To hear Donaldson tell it, hitting at the Rogers Centre, where he’s put up a .372/.391/.729 slash line this year, has cleared his mind. “When the roof’s open, it’s bright in there and makes it a little difficult, but especially when the roof’s closed, you can see the ball pretty well," he said. "The fact of the matter is when you hit the ball and hit the ball well, with a trajectory that’s higher, the ball’s going to carry out. This is one place where you get a truer flight of the ball. Here, I don’t have to worry about hitting balls with the perfect trajectory, I can just be a good hitter and let a baseball’s flight take its own shape. Here, I can just focus on being a good hitter.”
Donaldson was already one of the best players in the game in Oakland; in Toronto, hitting at the Rogers Centre, he has become a superstar. He is the best hitter in a star-studded lineup that, when firing on all cylinders, calls to mind the great Rockies lineups that terrorized pitchers at Coors Field in the late 1990s.

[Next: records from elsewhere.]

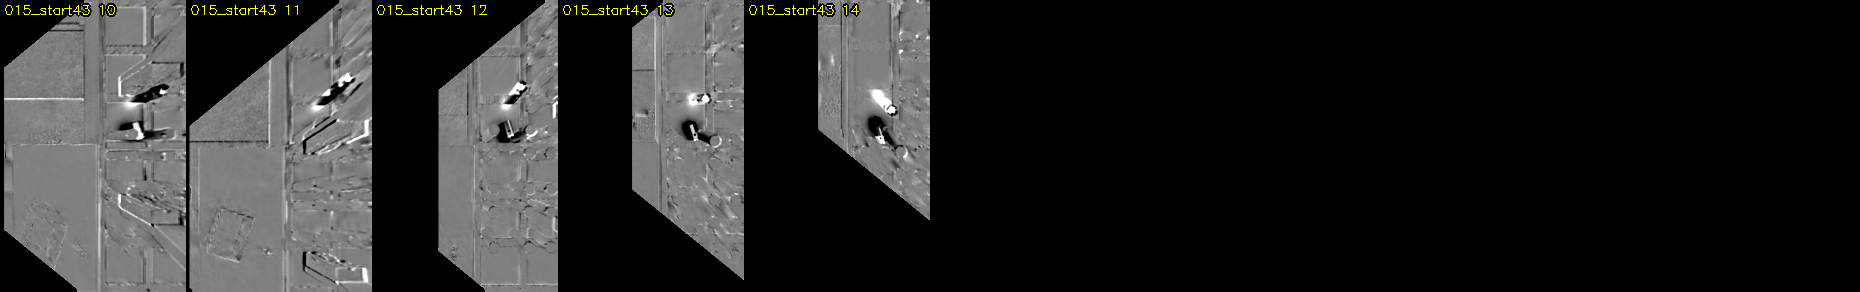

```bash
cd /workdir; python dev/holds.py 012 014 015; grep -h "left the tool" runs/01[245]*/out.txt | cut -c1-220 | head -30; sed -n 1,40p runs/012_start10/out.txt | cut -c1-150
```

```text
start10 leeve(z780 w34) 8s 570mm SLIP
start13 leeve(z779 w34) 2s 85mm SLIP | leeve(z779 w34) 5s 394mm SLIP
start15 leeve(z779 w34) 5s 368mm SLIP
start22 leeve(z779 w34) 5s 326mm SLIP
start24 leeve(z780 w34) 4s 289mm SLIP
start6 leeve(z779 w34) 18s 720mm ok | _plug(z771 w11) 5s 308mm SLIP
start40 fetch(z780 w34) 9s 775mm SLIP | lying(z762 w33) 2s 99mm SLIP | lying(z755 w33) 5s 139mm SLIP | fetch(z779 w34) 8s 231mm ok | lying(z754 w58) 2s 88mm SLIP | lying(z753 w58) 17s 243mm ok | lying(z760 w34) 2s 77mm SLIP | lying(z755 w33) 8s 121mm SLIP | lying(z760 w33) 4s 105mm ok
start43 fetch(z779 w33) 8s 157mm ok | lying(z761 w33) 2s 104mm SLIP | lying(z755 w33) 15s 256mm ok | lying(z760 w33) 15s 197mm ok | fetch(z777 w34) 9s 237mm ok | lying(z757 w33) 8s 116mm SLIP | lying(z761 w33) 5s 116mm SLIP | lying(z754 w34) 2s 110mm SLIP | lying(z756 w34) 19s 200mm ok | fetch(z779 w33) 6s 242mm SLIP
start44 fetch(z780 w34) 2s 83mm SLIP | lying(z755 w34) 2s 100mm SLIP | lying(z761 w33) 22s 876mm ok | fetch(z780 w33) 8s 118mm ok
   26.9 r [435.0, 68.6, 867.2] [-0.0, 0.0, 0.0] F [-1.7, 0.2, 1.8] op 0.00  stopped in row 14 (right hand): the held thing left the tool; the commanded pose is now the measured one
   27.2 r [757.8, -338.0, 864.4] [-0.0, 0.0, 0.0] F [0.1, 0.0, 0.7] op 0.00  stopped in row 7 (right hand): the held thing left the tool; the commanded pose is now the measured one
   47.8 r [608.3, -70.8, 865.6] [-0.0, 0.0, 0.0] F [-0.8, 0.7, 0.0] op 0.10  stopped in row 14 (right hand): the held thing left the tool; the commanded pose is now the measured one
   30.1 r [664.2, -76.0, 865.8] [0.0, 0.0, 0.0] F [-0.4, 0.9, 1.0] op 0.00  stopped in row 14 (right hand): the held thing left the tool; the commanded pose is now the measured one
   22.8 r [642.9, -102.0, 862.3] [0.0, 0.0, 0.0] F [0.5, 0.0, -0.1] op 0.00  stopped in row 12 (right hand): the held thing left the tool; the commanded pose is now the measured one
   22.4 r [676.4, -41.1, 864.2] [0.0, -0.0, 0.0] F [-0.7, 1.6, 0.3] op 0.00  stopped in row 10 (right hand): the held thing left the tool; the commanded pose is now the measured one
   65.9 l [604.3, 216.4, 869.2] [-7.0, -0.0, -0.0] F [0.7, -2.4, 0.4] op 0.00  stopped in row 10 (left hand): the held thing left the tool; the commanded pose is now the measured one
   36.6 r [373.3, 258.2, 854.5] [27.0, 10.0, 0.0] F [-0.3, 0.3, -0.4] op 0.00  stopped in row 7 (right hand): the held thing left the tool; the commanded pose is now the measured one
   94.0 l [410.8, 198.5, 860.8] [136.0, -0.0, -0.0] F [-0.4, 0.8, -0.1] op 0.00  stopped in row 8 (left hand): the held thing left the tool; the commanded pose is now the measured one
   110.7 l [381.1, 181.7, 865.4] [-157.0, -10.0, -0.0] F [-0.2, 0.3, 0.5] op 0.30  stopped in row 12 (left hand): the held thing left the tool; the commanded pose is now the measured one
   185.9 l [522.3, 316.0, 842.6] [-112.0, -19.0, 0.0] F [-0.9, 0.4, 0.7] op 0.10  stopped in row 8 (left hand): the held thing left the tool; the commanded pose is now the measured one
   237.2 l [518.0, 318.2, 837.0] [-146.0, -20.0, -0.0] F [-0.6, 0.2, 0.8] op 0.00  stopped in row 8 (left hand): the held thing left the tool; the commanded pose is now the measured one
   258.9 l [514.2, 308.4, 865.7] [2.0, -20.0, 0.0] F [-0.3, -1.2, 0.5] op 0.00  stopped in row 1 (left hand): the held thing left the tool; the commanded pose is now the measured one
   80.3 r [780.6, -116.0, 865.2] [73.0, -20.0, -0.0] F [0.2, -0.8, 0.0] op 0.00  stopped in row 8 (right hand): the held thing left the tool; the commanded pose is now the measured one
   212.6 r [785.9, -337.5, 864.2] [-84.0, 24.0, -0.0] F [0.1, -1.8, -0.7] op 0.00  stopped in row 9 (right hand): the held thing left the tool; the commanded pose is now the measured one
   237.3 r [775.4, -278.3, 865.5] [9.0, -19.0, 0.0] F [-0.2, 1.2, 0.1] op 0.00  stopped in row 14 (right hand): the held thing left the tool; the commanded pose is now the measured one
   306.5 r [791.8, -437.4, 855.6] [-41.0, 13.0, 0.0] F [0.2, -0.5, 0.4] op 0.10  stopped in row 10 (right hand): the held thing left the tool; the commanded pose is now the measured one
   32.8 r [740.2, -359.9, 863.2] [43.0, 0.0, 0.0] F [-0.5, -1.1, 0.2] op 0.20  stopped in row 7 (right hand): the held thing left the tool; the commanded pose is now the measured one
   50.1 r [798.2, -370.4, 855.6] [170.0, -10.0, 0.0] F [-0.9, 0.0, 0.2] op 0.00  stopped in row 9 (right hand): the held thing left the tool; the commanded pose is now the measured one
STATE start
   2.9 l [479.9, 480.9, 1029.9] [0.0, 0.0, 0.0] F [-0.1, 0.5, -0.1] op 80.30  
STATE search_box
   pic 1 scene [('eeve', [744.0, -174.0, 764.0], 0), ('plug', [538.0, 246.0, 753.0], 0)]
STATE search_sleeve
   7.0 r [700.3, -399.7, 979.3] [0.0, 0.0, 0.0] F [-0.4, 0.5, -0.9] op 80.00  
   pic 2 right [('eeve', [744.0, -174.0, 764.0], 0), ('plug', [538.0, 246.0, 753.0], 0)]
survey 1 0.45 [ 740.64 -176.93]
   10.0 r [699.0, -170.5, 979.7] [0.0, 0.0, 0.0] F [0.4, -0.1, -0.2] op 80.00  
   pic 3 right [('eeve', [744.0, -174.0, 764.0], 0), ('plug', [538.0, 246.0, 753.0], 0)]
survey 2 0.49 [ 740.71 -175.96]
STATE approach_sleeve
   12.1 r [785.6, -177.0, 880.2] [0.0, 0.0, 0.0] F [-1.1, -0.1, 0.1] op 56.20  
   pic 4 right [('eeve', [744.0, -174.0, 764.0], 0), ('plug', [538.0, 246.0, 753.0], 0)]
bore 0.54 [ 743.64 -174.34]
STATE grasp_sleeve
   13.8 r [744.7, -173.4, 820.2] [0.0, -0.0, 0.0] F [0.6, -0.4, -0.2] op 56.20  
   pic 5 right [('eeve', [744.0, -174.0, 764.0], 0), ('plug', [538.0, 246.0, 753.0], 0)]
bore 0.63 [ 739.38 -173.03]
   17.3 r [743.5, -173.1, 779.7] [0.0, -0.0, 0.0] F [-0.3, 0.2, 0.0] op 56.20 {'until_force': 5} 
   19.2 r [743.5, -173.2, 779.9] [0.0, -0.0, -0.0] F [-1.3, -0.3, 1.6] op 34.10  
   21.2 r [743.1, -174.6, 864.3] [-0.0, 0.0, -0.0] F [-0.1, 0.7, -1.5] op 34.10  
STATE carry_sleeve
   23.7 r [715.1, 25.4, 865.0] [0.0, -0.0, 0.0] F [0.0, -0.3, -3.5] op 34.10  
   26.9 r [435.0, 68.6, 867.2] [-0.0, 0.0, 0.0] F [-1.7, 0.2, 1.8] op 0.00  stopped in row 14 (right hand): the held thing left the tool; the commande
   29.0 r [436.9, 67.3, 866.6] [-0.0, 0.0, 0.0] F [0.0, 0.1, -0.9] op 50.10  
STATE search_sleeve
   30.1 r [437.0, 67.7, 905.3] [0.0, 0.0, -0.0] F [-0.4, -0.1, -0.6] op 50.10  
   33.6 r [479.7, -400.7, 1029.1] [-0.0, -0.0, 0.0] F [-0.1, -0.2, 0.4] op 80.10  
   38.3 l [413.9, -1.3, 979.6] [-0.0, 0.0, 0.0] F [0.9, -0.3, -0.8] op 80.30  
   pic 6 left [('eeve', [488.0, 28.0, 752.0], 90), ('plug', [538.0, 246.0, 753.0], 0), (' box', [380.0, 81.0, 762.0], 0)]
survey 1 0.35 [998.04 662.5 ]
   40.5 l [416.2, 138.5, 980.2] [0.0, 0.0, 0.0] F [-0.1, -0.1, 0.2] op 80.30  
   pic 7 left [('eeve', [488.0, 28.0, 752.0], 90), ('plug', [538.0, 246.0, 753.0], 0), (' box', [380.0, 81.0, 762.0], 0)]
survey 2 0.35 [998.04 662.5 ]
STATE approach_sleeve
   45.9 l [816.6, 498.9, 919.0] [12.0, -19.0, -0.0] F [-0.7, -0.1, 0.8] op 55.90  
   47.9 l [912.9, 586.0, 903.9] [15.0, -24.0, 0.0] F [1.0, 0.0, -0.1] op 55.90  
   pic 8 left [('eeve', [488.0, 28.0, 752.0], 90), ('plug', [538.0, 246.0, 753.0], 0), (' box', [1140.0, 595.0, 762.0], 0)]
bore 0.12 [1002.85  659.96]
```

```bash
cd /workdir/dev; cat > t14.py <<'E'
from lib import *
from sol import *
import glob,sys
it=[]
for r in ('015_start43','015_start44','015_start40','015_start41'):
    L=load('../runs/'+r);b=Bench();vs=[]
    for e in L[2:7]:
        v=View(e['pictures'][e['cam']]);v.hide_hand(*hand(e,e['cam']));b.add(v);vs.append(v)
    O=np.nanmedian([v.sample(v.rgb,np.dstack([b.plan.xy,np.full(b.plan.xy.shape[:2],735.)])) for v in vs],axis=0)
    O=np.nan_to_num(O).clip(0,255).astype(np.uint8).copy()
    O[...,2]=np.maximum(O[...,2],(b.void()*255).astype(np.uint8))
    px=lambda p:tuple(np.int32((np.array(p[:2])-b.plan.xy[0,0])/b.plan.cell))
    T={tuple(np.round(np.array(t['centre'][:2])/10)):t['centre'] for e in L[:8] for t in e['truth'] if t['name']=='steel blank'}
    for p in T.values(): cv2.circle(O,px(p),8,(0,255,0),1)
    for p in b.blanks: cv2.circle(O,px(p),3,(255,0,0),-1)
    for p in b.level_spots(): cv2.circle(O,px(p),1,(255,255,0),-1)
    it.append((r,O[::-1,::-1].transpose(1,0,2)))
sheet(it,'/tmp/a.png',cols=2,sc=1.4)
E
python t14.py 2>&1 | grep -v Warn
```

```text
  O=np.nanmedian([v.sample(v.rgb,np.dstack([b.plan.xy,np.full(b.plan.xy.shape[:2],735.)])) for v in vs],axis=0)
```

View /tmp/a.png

But of course, it’s going to take a lot more than a great offense for Toronto to end the longest playoff drought in baseball. The rotation has been better lately, but still needs another front-line starter, and the bullpen, which is ranked 12th in the AL with a 3.70 ERA, will need to perform at a higher level. But we all can see that this is a very winnable AL East—you might not need 90 wins to get into the October dance—and general manager Alex Anthopoulos, despite financial restrictions, probably has one big move in him, maybe two (Jonathan Papelbon? Johnny Cueto?) as the Jays try to take control of a division up for grabs.
The maddening AL East may have a decent team after all. The Blue Jays have woken up.